I was at a loss for words. Now it appeared as though I was actively looking for trouble. He would either think I had done it on purpose, or that I’d been thinking about him when I’d sent it. Which would be the truth.
Sep 4, 2012 7:25 PM
Didn’t mean it. Embarrassed. Working late & a little tired.
Sep 4, 2012 7:26 PM
Mrs. Germaine, it’s not advisable to alert predators of your whereabouts late at night.
My heart stilled as I melted into a puddle of desire. A memory of a dream wedged itself into my thoughts. I’d had it shortly after David and I had stopped contact, only once, but I hadn’t forgotten it. We would meet accidentally in the same alley where Mark Alvarez had attacked me.
When my phone chimed again, I was already panting.
Sep 4, 2012 7:29 PM
That is, unless you’re looking to get caught.
I slid a tentative hand under my dress and into my damp panties. I relaxed back in my chair and remembered the dream, filling in the details where necessary.
I peer down the dark alleyway and am struck with fear when I see the silhouette of a big man. As he approaches, slow and cat-like, I turn to run the way I came but am met with a brick wall. He’s bearing down on me now, filling the small alley so I can’t escape. He looks incredibly strong.
It’s David, I realize, but my sigh of relief catches in my throat. I’m afraid of him. He slowly reaches out and snaps me to him by my waist, as though I were a flower to be plucked from the ground.
His lips are on mine, hard and unrelenting, and he won’t budge when I push him.
“Don’t fight,” he says when we’ve parted.
He scares me, but I obey. I let him move my arms like a puppet master and fix them above my head so I am helpless in his grip.
“Say it,” he prompts, as he shifts both wrists into one hand.
I fret because I don’t know what he wants me to say. When I look down again, I’m naked. With his free hand, he unzips his pants and pulls them down.
I panic and look over the exquisite face that is now hard and unrecognizable, a David I don’t know. Even his brown eyes are obsidian black to match his hair.
“Say it.”
“I don’t know,” I reply, chewing the inside of my cheek.
He pulls my leg around him and positions himself against me. When he plunges into me, I cry his name, a word that is a mixture of fear and pleasure leaving my tongue.
He pins me against the wall over and over, and I am lost. I whip my eyes open. “I know what you want me to say!”
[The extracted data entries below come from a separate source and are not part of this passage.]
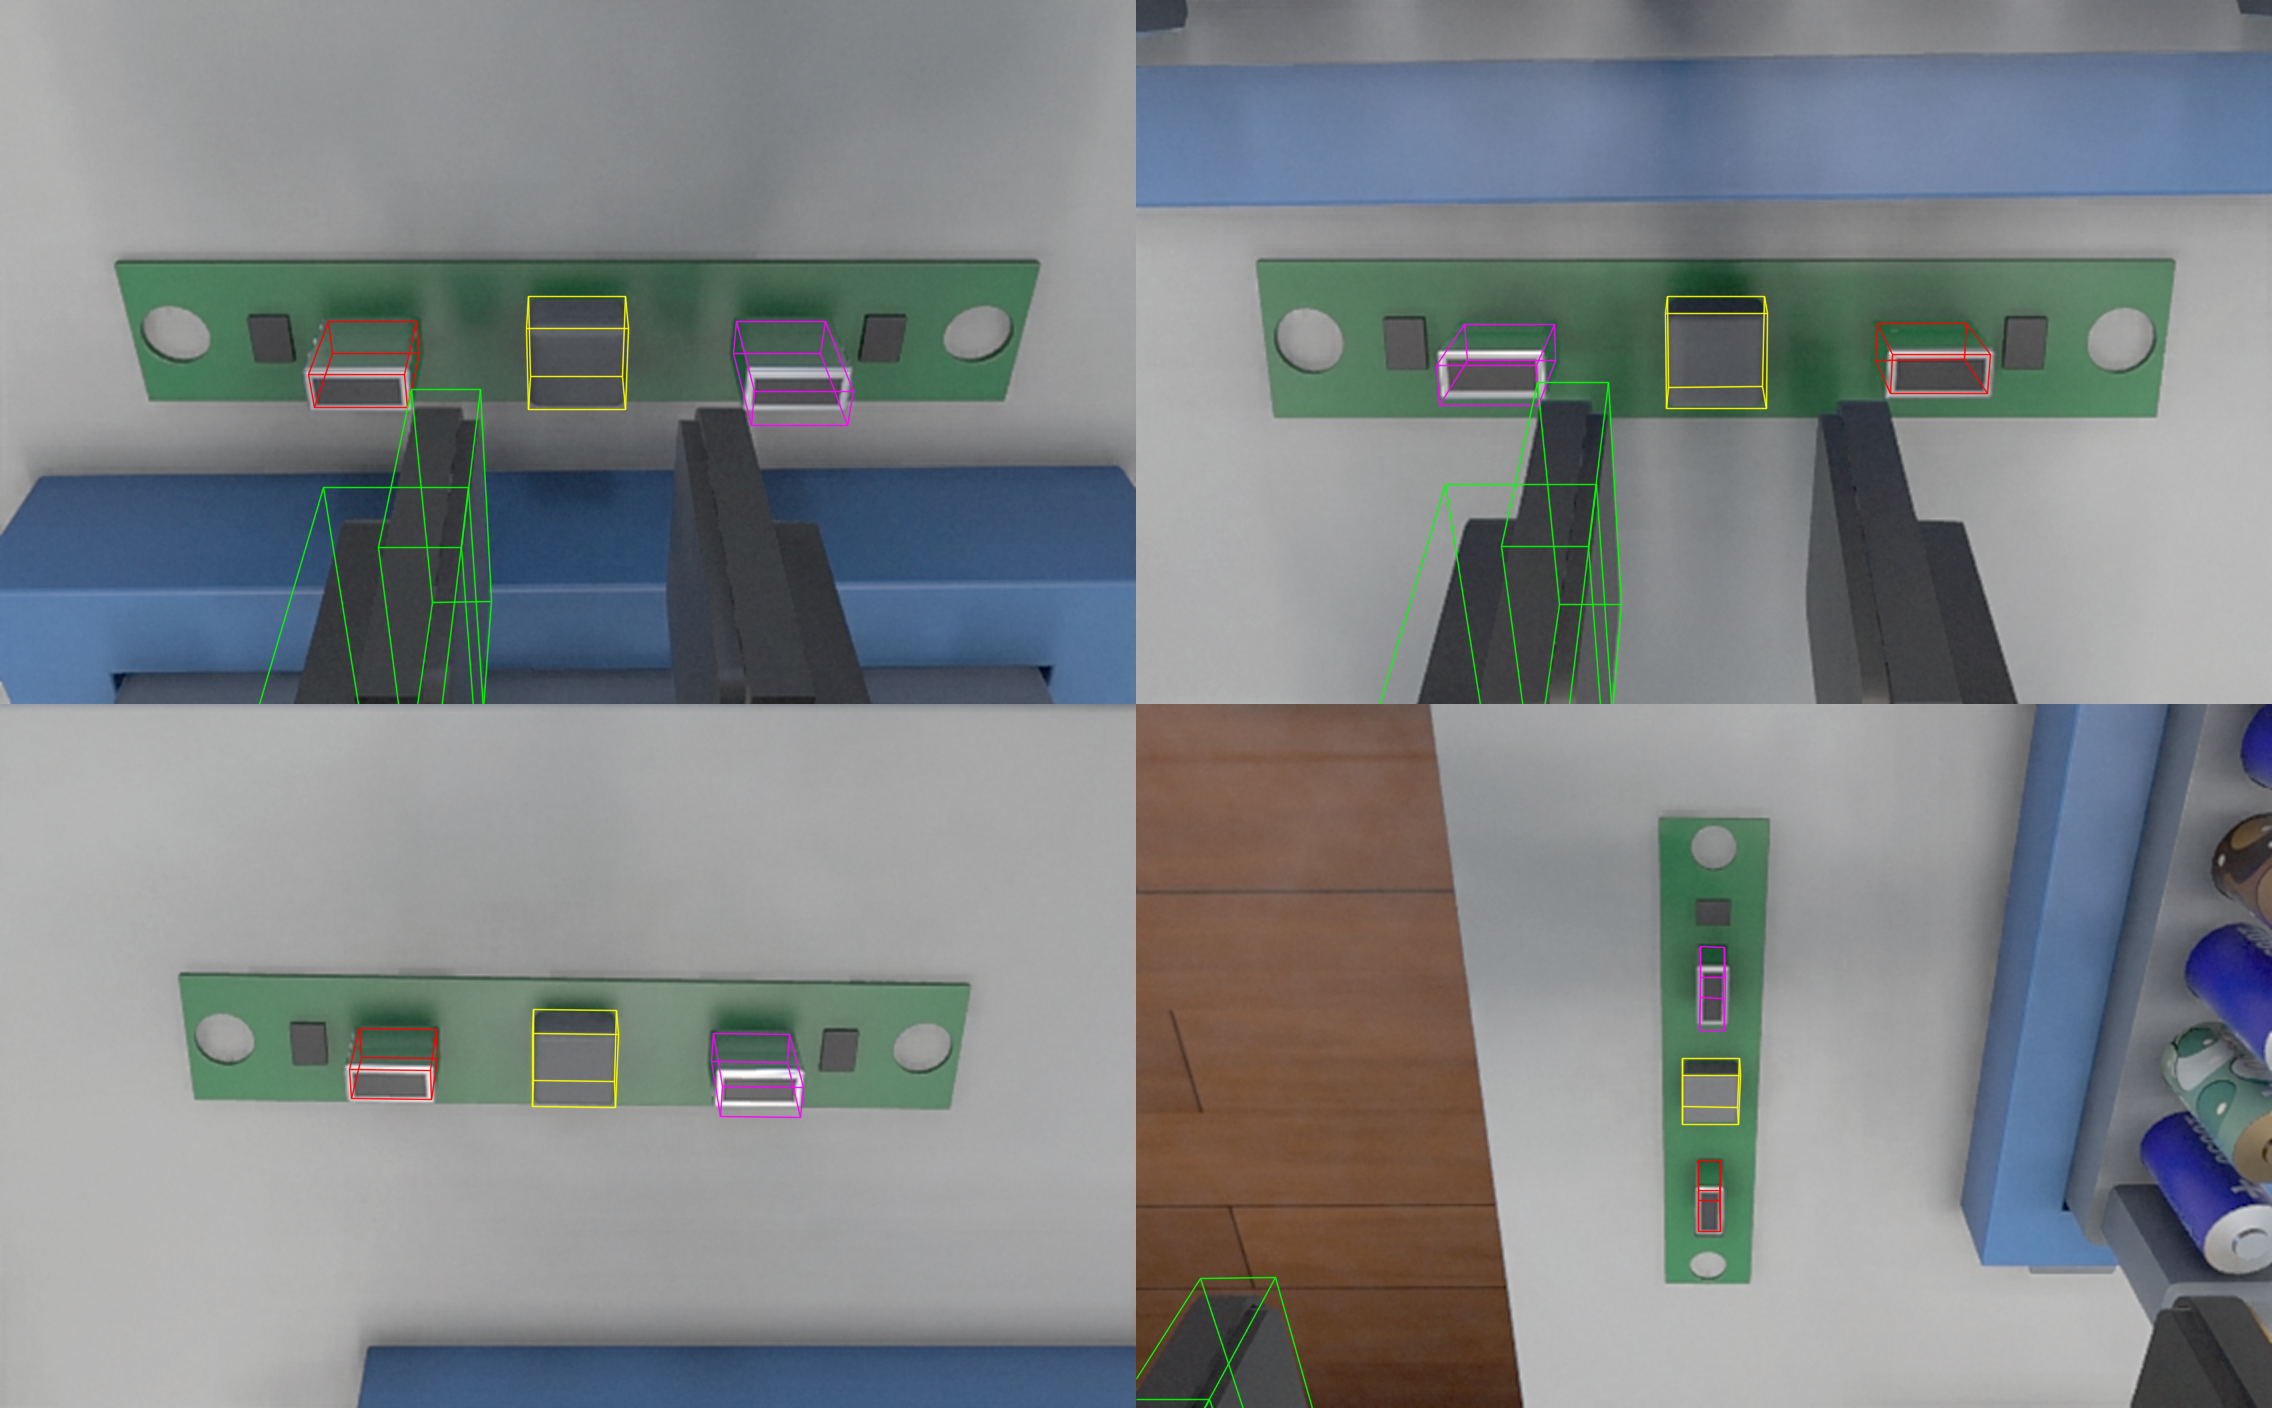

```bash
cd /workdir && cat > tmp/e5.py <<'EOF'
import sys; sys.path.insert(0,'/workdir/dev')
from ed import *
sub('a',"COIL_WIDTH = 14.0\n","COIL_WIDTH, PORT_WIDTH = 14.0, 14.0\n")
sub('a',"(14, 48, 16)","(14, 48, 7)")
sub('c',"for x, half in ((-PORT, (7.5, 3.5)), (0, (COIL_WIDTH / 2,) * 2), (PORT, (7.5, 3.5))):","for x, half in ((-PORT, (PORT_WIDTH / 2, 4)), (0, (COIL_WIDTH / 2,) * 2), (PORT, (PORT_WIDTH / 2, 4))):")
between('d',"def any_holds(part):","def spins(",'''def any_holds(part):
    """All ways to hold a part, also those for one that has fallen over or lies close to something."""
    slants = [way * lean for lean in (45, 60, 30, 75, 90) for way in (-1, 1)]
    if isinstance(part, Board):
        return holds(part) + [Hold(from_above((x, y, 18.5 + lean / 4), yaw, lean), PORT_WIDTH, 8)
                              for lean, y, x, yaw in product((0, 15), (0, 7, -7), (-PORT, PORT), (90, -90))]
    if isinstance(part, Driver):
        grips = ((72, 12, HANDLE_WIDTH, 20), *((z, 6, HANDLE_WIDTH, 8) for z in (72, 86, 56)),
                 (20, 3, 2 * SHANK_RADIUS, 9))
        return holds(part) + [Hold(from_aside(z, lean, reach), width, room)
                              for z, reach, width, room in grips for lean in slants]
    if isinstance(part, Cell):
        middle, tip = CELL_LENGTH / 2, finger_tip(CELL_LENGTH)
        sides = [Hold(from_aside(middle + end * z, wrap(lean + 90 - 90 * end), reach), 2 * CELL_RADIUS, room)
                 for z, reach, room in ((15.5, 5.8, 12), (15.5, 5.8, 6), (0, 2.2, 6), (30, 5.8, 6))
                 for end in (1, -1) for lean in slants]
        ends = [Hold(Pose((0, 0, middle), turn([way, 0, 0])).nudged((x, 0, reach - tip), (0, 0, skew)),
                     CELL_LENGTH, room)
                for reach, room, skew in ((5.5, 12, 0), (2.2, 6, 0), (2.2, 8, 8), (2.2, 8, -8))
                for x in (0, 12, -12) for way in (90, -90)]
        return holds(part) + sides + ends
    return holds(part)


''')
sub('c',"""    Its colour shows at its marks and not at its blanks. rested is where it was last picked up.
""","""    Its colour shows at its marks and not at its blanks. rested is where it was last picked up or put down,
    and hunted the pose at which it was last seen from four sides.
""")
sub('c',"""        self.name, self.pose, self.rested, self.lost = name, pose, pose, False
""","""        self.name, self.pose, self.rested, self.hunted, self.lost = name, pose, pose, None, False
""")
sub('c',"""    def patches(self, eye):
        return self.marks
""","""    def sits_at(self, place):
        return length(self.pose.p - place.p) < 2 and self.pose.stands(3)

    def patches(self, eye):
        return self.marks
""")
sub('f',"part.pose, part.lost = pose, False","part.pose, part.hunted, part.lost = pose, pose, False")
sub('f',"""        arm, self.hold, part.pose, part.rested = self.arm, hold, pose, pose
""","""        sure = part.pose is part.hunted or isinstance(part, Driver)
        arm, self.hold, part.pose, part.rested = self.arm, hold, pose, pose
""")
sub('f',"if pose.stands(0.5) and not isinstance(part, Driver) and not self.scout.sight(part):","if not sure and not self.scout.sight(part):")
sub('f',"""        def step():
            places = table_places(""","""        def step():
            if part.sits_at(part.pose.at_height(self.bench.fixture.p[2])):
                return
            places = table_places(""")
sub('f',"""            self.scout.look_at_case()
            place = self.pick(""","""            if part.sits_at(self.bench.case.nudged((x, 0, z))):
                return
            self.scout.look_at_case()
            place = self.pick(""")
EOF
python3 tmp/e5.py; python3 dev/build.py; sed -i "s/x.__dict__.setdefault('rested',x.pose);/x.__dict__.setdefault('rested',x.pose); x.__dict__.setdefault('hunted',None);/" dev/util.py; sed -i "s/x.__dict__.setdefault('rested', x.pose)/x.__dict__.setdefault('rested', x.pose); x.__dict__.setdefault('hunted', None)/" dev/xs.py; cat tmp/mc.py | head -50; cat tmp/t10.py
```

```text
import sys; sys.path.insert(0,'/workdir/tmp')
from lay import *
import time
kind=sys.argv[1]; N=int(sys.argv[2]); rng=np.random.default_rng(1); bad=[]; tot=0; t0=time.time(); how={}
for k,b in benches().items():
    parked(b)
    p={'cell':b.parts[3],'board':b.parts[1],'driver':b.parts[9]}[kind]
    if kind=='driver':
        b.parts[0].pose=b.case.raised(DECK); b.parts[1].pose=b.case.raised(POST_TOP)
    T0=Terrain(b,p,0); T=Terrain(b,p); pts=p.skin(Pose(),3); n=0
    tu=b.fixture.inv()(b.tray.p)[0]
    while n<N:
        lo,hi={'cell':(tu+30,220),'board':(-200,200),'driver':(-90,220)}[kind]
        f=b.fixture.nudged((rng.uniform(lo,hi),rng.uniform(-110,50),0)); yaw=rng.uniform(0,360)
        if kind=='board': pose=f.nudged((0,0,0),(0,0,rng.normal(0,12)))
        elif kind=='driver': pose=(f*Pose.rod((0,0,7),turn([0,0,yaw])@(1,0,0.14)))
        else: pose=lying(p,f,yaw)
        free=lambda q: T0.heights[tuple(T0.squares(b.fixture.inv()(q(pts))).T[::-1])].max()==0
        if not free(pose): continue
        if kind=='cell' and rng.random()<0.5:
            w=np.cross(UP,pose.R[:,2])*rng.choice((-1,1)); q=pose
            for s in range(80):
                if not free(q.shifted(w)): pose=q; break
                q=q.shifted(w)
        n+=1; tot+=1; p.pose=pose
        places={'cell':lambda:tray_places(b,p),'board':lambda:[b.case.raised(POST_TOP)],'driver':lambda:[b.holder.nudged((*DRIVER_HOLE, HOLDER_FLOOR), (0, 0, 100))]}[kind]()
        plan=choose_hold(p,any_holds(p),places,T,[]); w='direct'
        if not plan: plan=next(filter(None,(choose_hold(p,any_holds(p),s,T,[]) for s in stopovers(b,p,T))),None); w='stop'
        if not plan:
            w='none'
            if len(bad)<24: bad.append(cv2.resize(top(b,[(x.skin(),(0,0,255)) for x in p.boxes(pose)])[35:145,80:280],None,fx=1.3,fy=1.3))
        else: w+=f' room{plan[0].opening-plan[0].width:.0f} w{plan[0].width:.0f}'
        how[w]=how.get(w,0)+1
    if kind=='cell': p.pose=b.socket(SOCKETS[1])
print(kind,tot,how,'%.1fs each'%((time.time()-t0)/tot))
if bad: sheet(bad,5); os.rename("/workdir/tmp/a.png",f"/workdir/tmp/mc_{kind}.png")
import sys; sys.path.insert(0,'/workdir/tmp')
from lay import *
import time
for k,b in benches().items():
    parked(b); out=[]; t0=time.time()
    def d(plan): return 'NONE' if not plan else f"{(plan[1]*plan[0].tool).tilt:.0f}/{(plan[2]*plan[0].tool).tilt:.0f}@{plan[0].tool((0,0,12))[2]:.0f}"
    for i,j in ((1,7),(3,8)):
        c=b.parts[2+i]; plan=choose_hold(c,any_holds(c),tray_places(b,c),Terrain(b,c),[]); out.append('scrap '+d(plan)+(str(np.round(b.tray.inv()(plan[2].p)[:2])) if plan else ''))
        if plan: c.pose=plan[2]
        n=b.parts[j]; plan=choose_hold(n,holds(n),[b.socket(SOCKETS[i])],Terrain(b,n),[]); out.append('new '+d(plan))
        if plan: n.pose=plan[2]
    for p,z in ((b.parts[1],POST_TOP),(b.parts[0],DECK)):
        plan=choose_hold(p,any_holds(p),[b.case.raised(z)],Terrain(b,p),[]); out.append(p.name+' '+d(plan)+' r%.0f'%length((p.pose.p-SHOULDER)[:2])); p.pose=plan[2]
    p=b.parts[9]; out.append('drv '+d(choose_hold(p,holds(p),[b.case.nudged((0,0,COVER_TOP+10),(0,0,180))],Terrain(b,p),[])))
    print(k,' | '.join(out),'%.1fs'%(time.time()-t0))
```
But he doesn’t stop, and suddenly I have forgotten it again, but I don’t care because I am falling . . . and coming . . . and coming . . . .
I came to, winded and slumped in my chair. I pulled my hand out from between my legs and glanced around the dark office shamefully. I’d written the dream off as anxiety following Alvarez’s attack, but I had often wished it would return.
Say it. The words frequently ran through my mind. They were his last words to me the morning I had left. Tell me you can forget, he had demanded. Say it, Olivia! Say it say it say it . . . .
An alert told me Bill had responded.
Sep 4, 2012 7:36 PM
K. Jury prob out for a few days, going to OP house tmrw if you want to come.
Sep 4, 2012 7:44 PM
Why?
Sep 4, 2012 7:46 PM
Meeting David there. I can pick you up.
I closed my eyes for a long moment as the information permeated my slightly fuzzy brain. Bill and David, alone together? I wanted to scream. I wanted to blame David, but it wasn’t his fault, so I blamed Bill, but it also wasn’t his fault. I was only left with myself. With unsteady fingers, I told Bill I would come along. What choice did I have? I couldn’t forbid it, and I couldn’t not be there. The two of them alone, talking, laughing, sharing. The thought of not being able to monitor their conversation made me want to pull my hair out.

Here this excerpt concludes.